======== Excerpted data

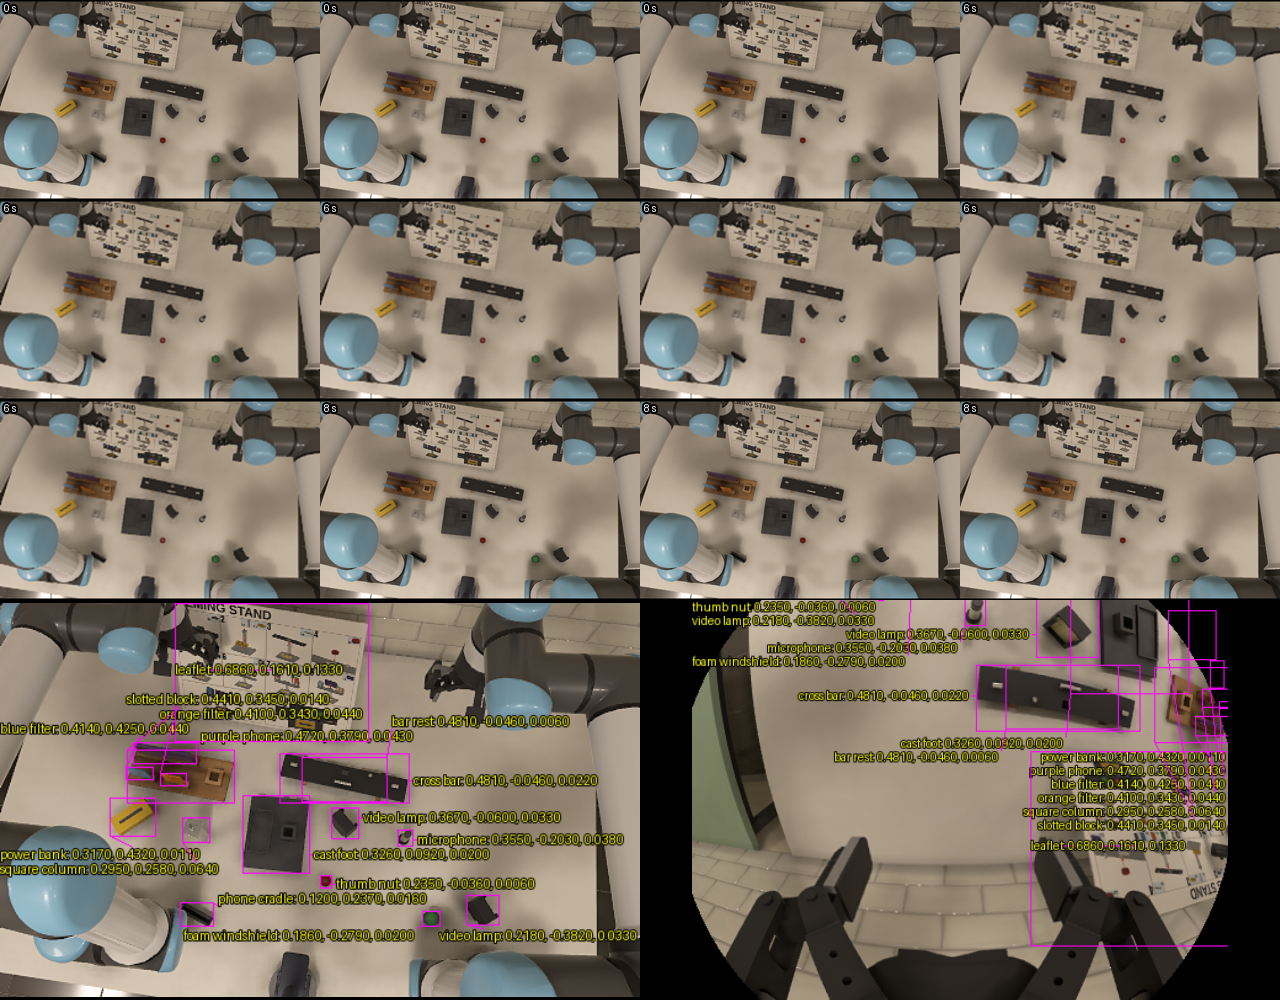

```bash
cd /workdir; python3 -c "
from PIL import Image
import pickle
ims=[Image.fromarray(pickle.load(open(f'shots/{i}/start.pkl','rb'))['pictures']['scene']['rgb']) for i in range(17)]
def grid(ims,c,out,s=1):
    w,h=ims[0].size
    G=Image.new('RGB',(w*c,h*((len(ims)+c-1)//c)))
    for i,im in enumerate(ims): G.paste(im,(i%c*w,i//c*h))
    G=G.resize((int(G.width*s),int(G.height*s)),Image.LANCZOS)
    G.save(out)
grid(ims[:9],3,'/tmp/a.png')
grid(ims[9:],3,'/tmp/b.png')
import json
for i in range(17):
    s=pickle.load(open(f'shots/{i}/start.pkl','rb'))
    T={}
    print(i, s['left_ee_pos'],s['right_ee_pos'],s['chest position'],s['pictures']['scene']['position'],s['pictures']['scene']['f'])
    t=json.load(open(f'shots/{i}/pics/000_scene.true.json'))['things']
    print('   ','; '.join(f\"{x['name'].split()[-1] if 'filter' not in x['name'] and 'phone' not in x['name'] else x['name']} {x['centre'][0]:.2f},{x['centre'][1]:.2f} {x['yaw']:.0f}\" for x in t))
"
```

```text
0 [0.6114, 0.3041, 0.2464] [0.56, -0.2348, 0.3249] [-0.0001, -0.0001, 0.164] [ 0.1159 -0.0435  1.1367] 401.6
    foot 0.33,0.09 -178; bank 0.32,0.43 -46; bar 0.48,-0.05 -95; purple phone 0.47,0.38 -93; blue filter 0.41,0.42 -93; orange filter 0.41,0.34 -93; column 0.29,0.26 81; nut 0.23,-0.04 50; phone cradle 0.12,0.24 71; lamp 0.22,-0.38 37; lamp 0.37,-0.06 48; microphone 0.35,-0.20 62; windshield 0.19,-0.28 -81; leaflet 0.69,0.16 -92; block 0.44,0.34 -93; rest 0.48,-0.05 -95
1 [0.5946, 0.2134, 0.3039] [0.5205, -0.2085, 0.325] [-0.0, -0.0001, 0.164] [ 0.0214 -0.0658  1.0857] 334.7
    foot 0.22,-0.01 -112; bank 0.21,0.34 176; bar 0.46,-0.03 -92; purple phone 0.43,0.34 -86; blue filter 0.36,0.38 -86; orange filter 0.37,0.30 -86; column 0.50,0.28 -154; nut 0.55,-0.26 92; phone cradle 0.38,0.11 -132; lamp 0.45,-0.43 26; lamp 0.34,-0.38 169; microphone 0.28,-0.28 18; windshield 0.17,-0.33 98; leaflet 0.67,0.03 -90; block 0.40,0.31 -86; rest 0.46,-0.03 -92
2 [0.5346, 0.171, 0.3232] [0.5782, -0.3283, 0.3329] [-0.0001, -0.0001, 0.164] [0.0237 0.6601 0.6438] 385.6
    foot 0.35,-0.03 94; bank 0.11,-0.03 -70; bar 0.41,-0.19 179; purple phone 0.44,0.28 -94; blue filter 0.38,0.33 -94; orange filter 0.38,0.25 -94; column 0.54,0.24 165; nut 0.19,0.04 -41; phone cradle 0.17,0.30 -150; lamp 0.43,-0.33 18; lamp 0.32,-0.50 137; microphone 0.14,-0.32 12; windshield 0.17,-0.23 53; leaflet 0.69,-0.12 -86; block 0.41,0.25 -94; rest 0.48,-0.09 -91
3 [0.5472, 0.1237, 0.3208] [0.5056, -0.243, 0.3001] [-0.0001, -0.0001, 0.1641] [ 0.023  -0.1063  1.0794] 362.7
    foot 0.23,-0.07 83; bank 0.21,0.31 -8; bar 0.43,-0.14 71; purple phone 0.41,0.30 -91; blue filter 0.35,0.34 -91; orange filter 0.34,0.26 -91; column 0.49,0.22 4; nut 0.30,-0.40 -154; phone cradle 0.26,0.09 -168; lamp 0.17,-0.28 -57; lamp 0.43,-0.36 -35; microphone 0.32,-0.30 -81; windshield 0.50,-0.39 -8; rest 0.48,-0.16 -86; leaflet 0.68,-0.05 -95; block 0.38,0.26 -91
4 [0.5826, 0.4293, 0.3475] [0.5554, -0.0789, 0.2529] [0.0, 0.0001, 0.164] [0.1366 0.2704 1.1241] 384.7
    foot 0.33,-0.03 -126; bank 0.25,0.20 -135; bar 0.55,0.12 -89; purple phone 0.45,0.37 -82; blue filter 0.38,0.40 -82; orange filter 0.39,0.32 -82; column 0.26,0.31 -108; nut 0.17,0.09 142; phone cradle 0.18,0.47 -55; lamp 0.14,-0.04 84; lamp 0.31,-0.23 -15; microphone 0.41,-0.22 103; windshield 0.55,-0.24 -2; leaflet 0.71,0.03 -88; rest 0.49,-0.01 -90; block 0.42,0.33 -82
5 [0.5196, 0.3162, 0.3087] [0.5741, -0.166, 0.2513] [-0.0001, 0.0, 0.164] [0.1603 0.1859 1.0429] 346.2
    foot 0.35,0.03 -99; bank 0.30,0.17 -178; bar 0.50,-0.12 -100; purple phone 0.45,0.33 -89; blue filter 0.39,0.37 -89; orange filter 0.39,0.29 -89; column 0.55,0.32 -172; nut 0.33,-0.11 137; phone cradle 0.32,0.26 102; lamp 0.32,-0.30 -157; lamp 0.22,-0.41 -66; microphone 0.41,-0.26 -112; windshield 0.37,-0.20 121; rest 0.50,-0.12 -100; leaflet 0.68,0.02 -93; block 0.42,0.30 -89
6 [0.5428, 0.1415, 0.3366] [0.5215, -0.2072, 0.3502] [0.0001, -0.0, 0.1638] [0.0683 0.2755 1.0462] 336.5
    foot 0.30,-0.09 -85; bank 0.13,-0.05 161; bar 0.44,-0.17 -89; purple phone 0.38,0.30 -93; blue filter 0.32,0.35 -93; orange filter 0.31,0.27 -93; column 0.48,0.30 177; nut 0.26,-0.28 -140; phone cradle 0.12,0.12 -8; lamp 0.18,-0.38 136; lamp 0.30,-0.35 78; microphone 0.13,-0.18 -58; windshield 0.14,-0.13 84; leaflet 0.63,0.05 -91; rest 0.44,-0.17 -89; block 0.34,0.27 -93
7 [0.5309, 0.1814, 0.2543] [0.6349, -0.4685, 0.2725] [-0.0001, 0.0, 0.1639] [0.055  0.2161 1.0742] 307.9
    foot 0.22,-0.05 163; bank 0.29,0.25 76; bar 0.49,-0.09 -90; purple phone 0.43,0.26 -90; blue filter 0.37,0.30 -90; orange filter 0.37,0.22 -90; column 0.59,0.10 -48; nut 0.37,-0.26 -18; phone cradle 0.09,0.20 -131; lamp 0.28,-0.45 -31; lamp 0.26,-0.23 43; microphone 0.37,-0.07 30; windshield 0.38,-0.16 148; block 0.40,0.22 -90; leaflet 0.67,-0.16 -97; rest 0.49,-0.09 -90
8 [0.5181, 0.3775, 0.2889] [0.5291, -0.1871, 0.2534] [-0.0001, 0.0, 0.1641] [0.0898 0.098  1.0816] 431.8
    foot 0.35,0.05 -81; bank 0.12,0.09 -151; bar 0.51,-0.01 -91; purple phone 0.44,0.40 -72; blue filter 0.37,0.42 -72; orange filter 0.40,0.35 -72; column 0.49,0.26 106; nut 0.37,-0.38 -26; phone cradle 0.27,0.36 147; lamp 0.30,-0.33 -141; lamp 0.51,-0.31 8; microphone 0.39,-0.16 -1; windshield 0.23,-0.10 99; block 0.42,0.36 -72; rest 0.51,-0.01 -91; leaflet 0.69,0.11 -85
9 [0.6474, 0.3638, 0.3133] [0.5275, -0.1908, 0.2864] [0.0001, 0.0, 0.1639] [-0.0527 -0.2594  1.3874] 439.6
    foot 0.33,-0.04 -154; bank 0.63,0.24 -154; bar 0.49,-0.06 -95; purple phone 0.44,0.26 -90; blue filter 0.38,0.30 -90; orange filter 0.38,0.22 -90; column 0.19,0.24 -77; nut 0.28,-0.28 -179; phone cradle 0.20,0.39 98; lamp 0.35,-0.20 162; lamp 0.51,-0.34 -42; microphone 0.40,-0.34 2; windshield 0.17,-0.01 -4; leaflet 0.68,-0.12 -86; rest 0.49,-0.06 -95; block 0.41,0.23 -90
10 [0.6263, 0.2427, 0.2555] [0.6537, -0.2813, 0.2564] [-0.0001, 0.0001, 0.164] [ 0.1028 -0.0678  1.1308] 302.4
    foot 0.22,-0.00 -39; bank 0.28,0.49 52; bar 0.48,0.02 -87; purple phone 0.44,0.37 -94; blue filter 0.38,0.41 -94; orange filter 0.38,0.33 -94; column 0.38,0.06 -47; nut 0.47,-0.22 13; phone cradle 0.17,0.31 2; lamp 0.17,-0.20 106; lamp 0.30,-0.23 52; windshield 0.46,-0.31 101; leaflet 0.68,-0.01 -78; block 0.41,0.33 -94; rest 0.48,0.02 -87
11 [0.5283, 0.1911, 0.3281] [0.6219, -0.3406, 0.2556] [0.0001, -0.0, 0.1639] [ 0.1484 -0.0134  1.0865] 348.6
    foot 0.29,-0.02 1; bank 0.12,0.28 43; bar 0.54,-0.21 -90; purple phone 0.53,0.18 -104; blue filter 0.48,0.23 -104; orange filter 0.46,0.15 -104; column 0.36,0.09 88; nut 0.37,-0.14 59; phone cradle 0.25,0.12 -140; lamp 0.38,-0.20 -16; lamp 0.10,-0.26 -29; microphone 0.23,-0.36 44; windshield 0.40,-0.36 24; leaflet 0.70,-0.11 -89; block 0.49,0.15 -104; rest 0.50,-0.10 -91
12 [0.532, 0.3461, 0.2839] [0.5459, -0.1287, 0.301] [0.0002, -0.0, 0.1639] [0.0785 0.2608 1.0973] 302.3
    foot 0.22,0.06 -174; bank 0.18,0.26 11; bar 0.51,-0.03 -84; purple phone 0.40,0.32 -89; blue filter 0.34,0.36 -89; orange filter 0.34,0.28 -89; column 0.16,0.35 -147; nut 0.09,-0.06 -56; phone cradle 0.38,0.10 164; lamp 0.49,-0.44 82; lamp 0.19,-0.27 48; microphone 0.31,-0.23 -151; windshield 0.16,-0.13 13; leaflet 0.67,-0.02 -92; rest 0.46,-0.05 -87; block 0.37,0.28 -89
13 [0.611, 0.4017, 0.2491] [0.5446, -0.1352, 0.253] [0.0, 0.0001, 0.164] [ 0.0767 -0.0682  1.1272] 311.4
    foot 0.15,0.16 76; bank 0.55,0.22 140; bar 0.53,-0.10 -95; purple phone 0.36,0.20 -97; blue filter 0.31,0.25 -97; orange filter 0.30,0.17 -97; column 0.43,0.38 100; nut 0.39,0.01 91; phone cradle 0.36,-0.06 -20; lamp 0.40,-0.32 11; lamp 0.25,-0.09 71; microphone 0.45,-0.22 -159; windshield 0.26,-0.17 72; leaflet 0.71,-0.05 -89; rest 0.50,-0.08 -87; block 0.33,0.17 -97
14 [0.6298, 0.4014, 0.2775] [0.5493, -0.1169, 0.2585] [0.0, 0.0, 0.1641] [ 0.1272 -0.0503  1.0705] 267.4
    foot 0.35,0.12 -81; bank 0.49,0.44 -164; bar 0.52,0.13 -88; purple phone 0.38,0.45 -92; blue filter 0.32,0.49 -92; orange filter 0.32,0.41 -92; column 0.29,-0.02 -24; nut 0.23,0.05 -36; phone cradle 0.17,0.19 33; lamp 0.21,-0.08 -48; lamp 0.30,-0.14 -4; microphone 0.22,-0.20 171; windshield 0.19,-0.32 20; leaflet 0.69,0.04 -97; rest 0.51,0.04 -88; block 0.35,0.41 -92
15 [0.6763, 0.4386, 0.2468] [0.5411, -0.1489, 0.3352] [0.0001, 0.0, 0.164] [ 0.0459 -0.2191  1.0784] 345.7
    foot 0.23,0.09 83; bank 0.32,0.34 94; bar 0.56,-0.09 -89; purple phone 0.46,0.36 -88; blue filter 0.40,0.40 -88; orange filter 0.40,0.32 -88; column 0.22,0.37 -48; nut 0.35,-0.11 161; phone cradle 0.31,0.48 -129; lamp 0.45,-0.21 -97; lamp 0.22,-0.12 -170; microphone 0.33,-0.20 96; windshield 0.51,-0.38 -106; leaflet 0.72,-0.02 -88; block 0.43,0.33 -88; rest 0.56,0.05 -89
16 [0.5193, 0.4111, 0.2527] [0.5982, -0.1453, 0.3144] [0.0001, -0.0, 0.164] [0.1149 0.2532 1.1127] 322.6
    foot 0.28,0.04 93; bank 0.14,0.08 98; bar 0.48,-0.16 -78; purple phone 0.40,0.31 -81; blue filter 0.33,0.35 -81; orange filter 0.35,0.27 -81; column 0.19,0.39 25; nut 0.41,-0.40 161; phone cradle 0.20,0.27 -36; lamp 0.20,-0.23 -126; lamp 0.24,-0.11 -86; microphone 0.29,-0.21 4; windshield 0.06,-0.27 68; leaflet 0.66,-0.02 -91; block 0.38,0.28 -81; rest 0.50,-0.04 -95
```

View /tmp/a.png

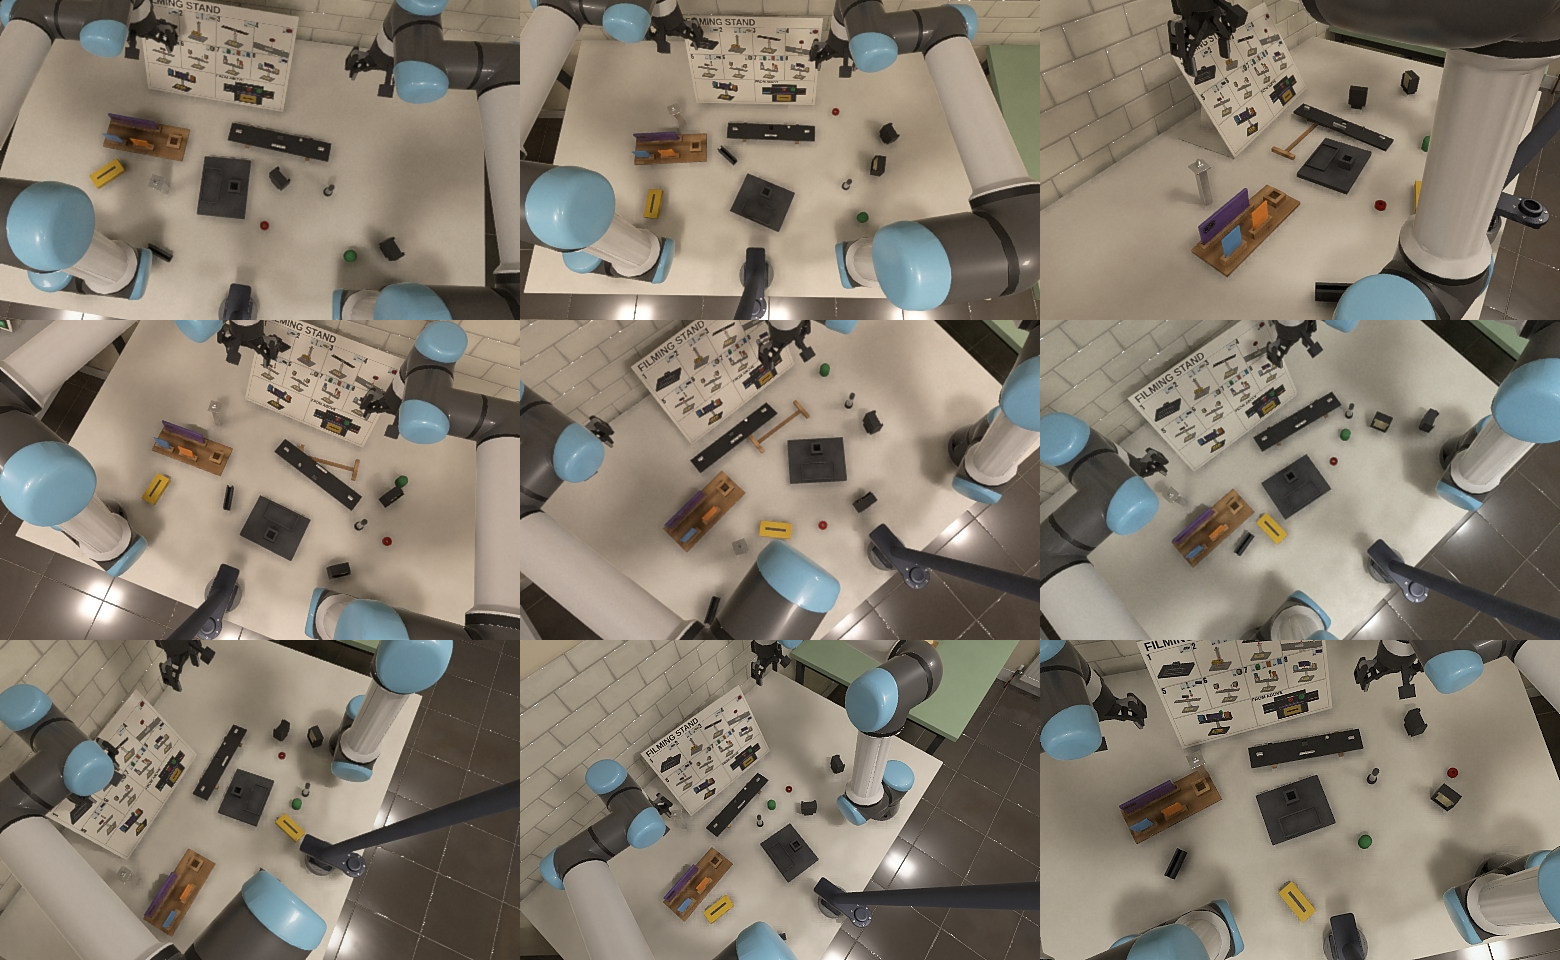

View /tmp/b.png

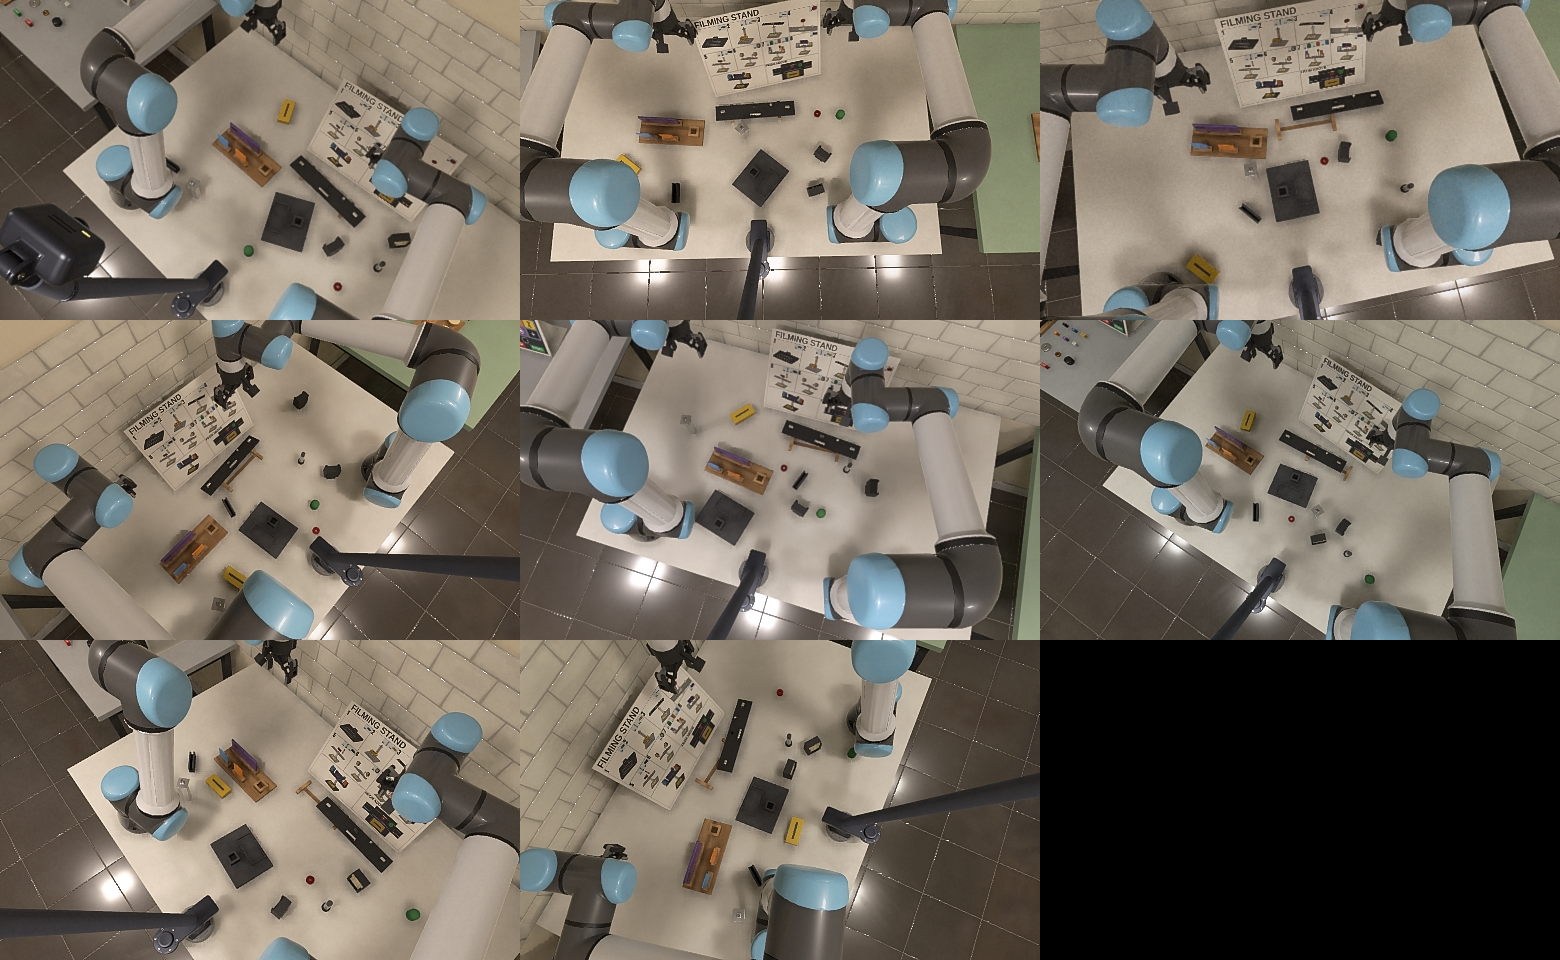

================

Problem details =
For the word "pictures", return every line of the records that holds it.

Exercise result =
ims=[Image.fromarray(pickle.load(open(f'shots/{i}/start.pkl','rb'))['pictures']['scene']['rgb']) for i in range(17)]
    print(i, s['left_ee_pos'],s['right_ee_pos'],s['chest position'],s['pictures']['scene']['position'],s['pictures']['scene']['f'])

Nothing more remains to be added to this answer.